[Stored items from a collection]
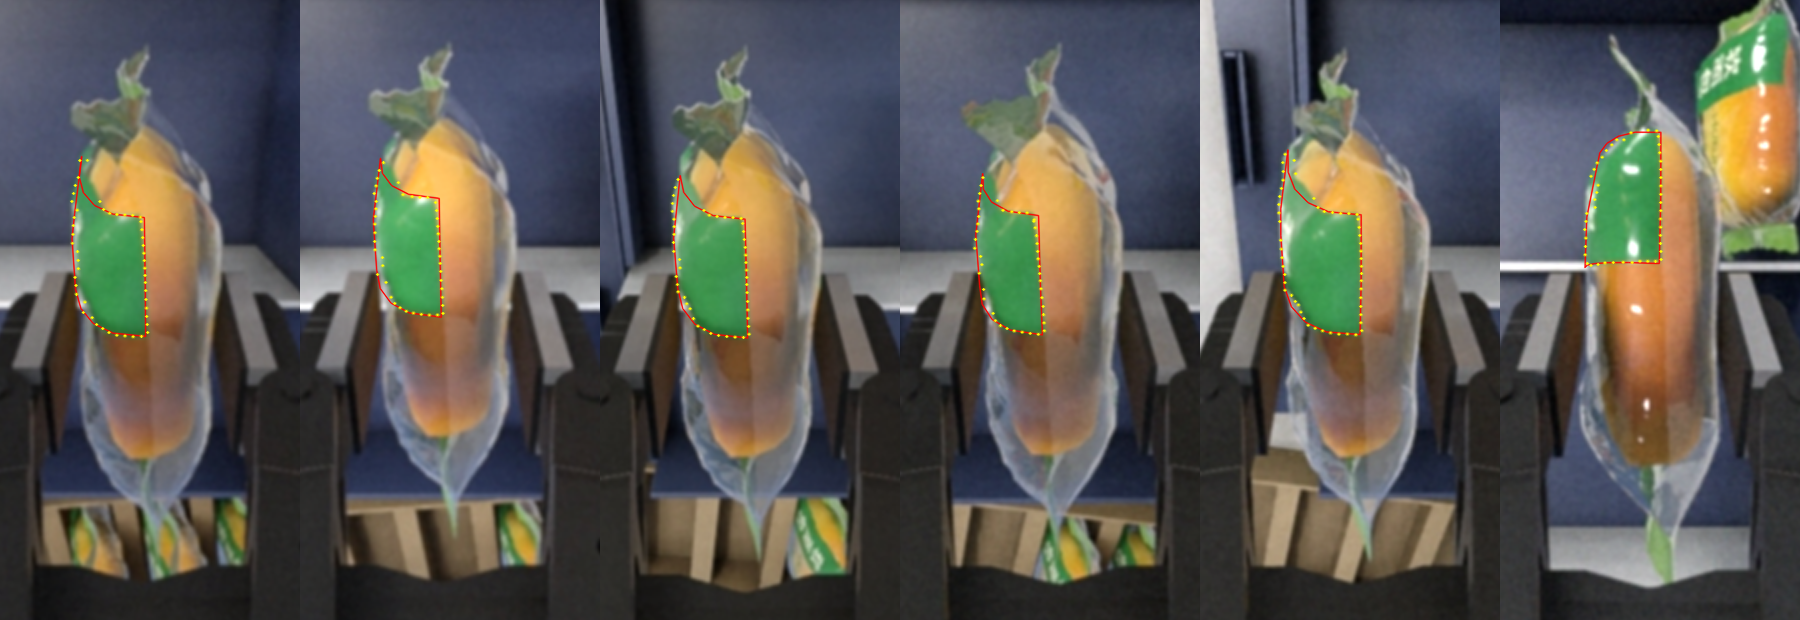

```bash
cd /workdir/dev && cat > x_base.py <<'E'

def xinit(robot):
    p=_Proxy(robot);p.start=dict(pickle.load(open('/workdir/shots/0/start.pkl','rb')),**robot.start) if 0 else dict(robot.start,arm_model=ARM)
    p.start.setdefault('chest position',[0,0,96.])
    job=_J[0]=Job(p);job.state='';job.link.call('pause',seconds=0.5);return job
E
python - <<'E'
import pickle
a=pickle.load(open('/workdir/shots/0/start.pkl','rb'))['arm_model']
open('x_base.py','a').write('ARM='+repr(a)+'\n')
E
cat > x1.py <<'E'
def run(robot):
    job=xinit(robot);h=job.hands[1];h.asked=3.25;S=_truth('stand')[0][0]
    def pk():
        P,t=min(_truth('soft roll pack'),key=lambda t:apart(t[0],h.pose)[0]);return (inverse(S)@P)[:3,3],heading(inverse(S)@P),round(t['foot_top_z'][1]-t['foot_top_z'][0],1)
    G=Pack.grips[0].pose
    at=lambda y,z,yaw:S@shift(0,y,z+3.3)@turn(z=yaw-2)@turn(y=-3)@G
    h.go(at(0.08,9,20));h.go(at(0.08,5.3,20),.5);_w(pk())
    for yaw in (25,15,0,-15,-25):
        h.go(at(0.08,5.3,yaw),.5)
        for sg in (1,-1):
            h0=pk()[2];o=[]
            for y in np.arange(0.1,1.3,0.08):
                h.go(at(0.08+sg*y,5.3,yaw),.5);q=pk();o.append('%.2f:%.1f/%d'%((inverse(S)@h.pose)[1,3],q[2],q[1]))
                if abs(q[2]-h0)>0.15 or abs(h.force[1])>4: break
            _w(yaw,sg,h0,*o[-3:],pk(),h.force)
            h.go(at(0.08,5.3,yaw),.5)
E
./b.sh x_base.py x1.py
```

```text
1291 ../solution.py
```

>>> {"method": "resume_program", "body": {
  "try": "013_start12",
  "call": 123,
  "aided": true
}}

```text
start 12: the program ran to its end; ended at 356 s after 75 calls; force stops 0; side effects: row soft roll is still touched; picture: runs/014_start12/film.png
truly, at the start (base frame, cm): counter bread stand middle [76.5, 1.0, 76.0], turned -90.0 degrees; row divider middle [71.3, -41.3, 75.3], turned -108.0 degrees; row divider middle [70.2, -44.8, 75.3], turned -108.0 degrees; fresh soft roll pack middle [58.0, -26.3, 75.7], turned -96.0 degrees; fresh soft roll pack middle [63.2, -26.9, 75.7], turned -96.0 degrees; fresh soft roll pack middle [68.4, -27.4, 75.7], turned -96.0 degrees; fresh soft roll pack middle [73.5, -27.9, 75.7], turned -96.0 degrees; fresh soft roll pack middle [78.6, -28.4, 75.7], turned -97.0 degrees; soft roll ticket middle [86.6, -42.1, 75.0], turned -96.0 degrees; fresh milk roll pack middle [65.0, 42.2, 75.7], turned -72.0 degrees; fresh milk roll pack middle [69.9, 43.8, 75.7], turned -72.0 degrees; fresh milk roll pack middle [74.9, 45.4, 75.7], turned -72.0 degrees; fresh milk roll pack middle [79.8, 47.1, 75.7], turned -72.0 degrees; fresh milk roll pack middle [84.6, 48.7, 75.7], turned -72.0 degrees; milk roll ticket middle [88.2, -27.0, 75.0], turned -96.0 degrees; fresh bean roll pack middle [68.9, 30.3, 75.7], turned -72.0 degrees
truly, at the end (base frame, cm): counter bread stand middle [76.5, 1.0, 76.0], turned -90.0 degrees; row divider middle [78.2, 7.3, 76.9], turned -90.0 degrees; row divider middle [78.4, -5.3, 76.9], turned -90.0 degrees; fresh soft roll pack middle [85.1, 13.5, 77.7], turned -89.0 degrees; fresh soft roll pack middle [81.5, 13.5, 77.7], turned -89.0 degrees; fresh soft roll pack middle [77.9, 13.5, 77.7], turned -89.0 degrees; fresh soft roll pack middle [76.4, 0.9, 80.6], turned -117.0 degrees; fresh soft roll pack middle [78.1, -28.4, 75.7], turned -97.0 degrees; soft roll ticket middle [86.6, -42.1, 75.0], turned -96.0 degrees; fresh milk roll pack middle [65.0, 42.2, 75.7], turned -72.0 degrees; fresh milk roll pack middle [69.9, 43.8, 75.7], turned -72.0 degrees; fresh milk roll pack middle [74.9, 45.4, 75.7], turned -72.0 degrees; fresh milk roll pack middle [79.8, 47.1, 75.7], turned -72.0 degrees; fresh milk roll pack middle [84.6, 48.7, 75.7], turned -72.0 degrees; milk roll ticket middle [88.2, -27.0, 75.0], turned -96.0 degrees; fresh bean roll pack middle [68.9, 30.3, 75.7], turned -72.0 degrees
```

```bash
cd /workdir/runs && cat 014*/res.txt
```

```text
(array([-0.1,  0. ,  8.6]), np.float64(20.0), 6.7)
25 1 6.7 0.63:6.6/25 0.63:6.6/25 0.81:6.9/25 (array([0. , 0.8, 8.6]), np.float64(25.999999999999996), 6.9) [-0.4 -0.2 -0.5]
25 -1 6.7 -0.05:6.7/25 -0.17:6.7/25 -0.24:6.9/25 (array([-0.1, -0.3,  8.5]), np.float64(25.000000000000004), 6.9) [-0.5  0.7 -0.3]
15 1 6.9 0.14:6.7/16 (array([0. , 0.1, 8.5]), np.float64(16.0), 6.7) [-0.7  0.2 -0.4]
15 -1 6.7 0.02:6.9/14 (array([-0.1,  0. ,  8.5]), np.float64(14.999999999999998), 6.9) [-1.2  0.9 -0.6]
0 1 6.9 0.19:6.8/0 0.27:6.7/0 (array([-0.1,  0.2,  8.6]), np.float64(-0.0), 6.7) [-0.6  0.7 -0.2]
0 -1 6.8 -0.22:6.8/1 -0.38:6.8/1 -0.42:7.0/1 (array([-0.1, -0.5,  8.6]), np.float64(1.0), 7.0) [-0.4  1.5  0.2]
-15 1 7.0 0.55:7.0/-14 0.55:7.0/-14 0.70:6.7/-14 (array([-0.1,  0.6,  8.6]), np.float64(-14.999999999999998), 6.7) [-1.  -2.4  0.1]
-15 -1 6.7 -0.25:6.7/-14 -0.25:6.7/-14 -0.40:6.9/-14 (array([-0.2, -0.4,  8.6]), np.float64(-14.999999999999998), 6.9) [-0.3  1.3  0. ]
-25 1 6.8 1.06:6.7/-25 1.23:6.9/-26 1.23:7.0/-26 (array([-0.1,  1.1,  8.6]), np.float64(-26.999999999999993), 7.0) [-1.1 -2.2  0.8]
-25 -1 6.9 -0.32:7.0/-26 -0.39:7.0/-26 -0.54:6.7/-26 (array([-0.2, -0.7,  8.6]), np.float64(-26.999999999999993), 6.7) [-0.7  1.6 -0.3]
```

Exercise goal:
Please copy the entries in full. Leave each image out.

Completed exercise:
```bash
cd /workdir/dev && cat > x_base.py <<'E'

def xinit(robot):
    p=_Proxy(robot);p.start=dict(pickle.load(open('/workdir/shots/0/start.pkl','rb')),**robot.start) if 0 else dict(robot.start,arm_model=ARM)
    p.start.setdefault('chest position',[0,0,96.])
    job=_J[0]=Job(p);job.state='';job.link.call('pause',seconds=0.5);return job
E
python - <<'E'
import pickle
a=pickle.load(open('/workdir/shots/0/start.pkl','rb'))['arm_model']
open('x_base.py','a').write('ARM='+repr(a)+'\n')
E
cat > x1.py <<'E'
def run(robot):
    job=xinit(robot);h=job.hands[1];h.asked=3.25;S=_truth('stand')[0][0]
    def pk():
        P,t=min(_truth('soft roll pack'),key=lambda t:apart(t[0],h.pose)[0]);return (inverse(S)@P)[:3,3],heading(inverse(S)@P),round(t['foot_top_z'][1]-t['foot_top_z'][0],1)
    G=Pack.grips[0].pose
    at=lambda y,z,yaw:S@shift(0,y,z+3.3)@turn(z=yaw-2)@turn(y=-3)@G
    h.go(at(0.08,9,20));h.go(at(0.08,5.3,20),.5);_w(pk())
    for yaw in (25,15,0,-15,-25):
        h.go(at(0.08,5.3,yaw),.5)
        for sg in (1,-1):
            h0=pk()[2];o=[]
            for y in np.arange(0.1,1.3,0.08):
                h.go(at(0.08+sg*y,5.3,yaw),.5);q=pk();o.append('%.2f:%.1f/%d'%((inverse(S)@h.pose)[1,3],q[2],q[1]))
                if abs(q[2]-h0)>0.15 or abs(h.force[1])>4: break
            _w(yaw,sg,h0,*o[-3:],pk(),h.force)
            h.go(at(0.08,5.3,yaw),.5)
E
./b.sh x_base.py x1.py
```

```text
1291 ../solution.py
```

>>> {"method": "resume_program", "body": {
  "try": "013_start12",
  "call": 123,
  "aided": true
}}

```text
start 12: the program ran to its end; ended at 356 s after 75 calls; force stops 0; side effects: row soft roll is still touched; picture: runs/014_start12/film.png
truly, at the start (base frame, cm): counter bread stand middle [76.5, 1.0, 76.0], turned -90.0 degrees; row divider middle [71.3, -41.3, 75.3], turned -108.0 degrees; row divider middle [70.2, -44.8, 75.3], turned -108.0 degrees; fresh soft roll pack middle [58.0, -26.3, 75.7], turned -96.0 degrees; fresh soft roll pack middle [63.2, -26.9, 75.7], turned -96.0 degrees; fresh soft roll pack middle [68.4, -27.4, 75.7], turned -96.0 degrees; fresh soft roll pack middle [73.5, -27.9, 75.7], turned -96.0 degrees; fresh soft roll pack middle [78.6, -28.4, 75.7], turned -97.0 degrees; soft roll ticket middle [86.6, -42.1, 75.0], turned -96.0 degrees; fresh milk roll pack middle [65.0, 42.2, 75.7], turned -72.0 degrees; fresh milk roll pack middle [69.9, 43.8, 75.7], turned -72.0 degrees; fresh milk roll pack middle [74.9, 45.4, 75.7], turned -72.0 degrees; fresh milk roll pack middle [79.8, 47.1, 75.7], turned -72.0 degrees; fresh milk roll pack middle [84.6, 48.7, 75.7], turned -72.0 degrees; milk roll ticket middle [88.2, -27.0, 75.0], turned -96.0 degrees; fresh bean roll pack middle [68.9, 30.3, 75.7], turned -72.0 degrees
truly, at the end (base frame, cm): counter bread stand middle [76.5, 1.0, 76.0], turned -90.0 degrees; row divider middle [78.2, 7.3, 76.9], turned -90.0 degrees; row divider middle [78.4, -5.3, 76.9], turned -90.0 degrees; fresh soft roll pack middle [85.1, 13.5, 77.7], turned -89.0 degrees; fresh soft roll pack middle [81.5, 13.5, 77.7], turned -89.0 degrees; fresh soft roll pack middle [77.9, 13.5, 77.7], turned -89.0 degrees; fresh soft roll pack middle [76.4, 0.9, 80.6], turned -117.0 degrees; fresh soft roll pack middle [78.1, -28.4, 75.7], turned -97.0 degrees; soft roll ticket middle [86.6, -42.1, 75.0], turned -96.0 degrees; fresh milk roll pack middle [65.0, 42.2, 75.7], turned -72.0 degrees; fresh milk roll pack middle [69.9, 43.8, 75.7], turned -72.0 degrees; fresh milk roll pack middle [74.9, 45.4, 75.7], turned -72.0 degrees; fresh milk roll pack middle [79.8, 47.1, 75.7], turned -72.0 degrees; fresh milk roll pack middle [84.6, 48.7, 75.7], turned -72.0 degrees; milk roll ticket middle [88.2, -27.0, 75.0], turned -96.0 degrees; fresh bean roll pack middle [68.9, 30.3, 75.7], turned -72.0 degrees
```

```bash
cd /workdir/runs && cat 014*/res.txt
```

```text
(array([-0.1,  0. ,  8.6]), np.float64(20.0), 6.7)
25 1 6.7 0.63:6.6/25 0.63:6.6/25 0.81:6.9/25 (array([0. , 0.8, 8.6]), np.float64(25.999999999999996), 6.9) [-0.4 -0.2 -0.5]
25 -1 6.7 -0.05:6.7/25 -0.17:6.7/25 -0.24:6.9/25 (array([-0.1, -0.3,  8.5]), np.float64(25.000000000000004), 6.9) [-0.5  0.7 -0.3]
15 1 6.9 0.14:6.7/16 (array([0. , 0.1, 8.5]), np.float64(16.0), 6.7) [-0.7  0.2 -0.4]
15 -1 6.7 0.02:6.9/14 (array([-0.1,  0. ,  8.5]), np.float64(14.999999999999998), 6.9) [-1.2  0.9 -0.6]
0 1 6.9 0.19:6.8/0 0.27:6.7/0 (array([-0.1,  0.2,  8.6]), np.float64(-0.0), 6.7) [-0.6  0.7 -0.2]
0 -1 6.8 -0.22:6.8/1 -0.38:6.8/1 -0.42:7.0/1 (array([-0.1, -0.5,  8.6]), np.float64(1.0), 7.0) [-0.4  1.5  0.2]
-15 1 7.0 0.55:7.0/-14 0.55:7.0/-14 0.70:6.7/-14 (array([-0.1,  0.6,  8.6]), np.float64(-14.999999999999998), 6.7) [-1.  -2.4  0.1]
-15 -1 6.7 -0.25:6.7/-14 -0.25:6.7/-14 -0.40:6.9/-14 (array([-0.2, -0.4,  8.6]), np.float64(-14.999999999999998), 6.9) [-0.3  1.3  0. ]
-25 1 6.8 1.06:6.7/-25 1.23:6.9/-26 1.23:7.0/-26 (array([-0.1,  1.1,  8.6]), np.float64(-26.999999999999993), 7.0) [-1.1 -2.2  0.8]
-25 -1 6.9 -0.32:7.0/-26 -0.39:7.0/-26 -0.54:6.7/-26 (array([-0.2, -0.7,  8.6]), np.float64(-26.999999999999993), 6.7) [-0.7  1.6 -0.3]
```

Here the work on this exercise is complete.